Hinter dieser Fassade steckt jedoch ein offener Machtkampf innerhalb der ZANU-PF. Die Grenzen der Lager verlaufen dabei zwischen der jüngeren Generation um Mugabes 52-jährige Ehefrau Grace und einer alten Garde von Veteranen des Befreiungskampfes um Emmerson Mnangagwa. Beide Lager bereiteten sich seit Jahren auf die Übernahme der Staatsgewalt vor. Nun eskalierte der Konflikt. Grace Mugabe, die einst erklärte als »Ehefrau des Präsidenten« sei sie »schon Präsidentin«, drängte ihren Gatten bei einem Auftritt vor der Partei-Jugendliga öffentlich dazu, ihren Kontrahenten Mnangagwa als Vizepräsidenten zu entlassen. Dem kam der greise Staatschef am Montag vor einer Woche dann auch nach. Mnangagwa floh nach Südafrika, Grace Mugabe schien vor dem ZANU-PF-Parteitag im kommenden Monat fast am Ziel. Bis Militärchef Chiwenga zugunsten seines alten Verbündeten Mnangagwa eingriff.

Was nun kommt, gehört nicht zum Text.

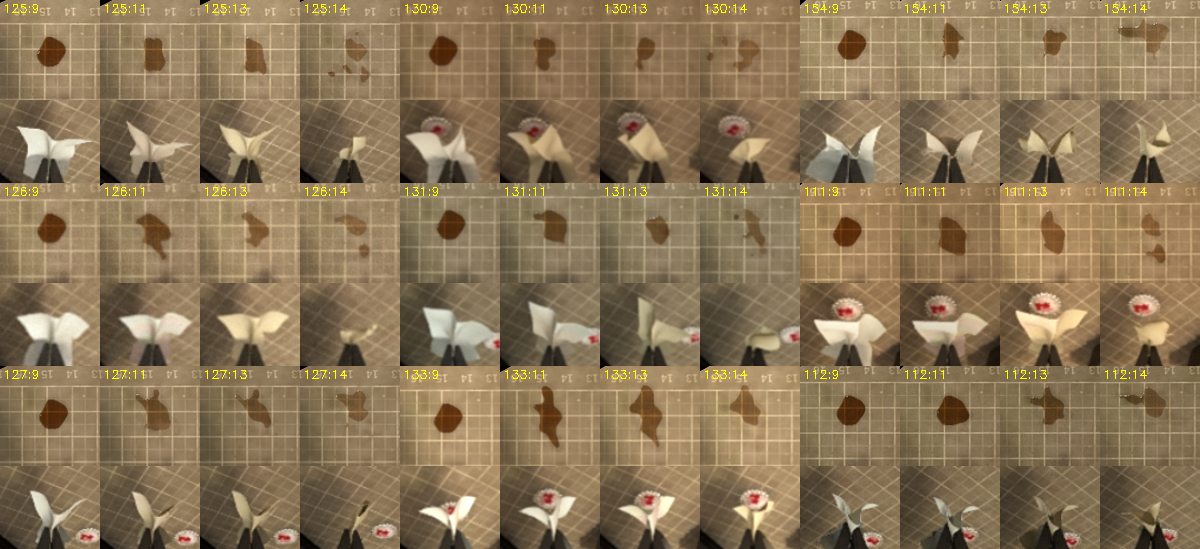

Letzterer, so berichteten mehrere Medien am Mittwoch, soll nun Gerüchten zufolge übergangsweise die Macht übernehmen. Unwahrscheinlich scheint das nicht, denn Mnangagwa würde damit zwei Funktionen erfüllen: Zum einen könnte das Militär so einen zivilen Staatschef präsentieren, der bei einem - natürlich noch zu erfolgenden - Rücktritt Mugabes ohnehin verfassungsgemäß übernehmen würde. Und zum anderen könnte die alte Garde in Militär und Partei so ihre »Errungenschaften des Befreiungskampfs«, namentlich den Zugang zu den erträglichen Fleischtrögen bei staatsnahen Unternehmen verteidigen. Politisch dürfte sich wenig ändern, was aber auch kaum der Fall gewesen wäre, wenn die Fraktion um Grace Mugabe die Oberhand gewonnen hätte. Lediglich die Zuneigung zu potenziellen Investoren wird nach dem Fall der im Westen verhassten Mugabes nun neu verteilt. Auch dafür braucht die Armee freilich ein demokratisches Antlitz.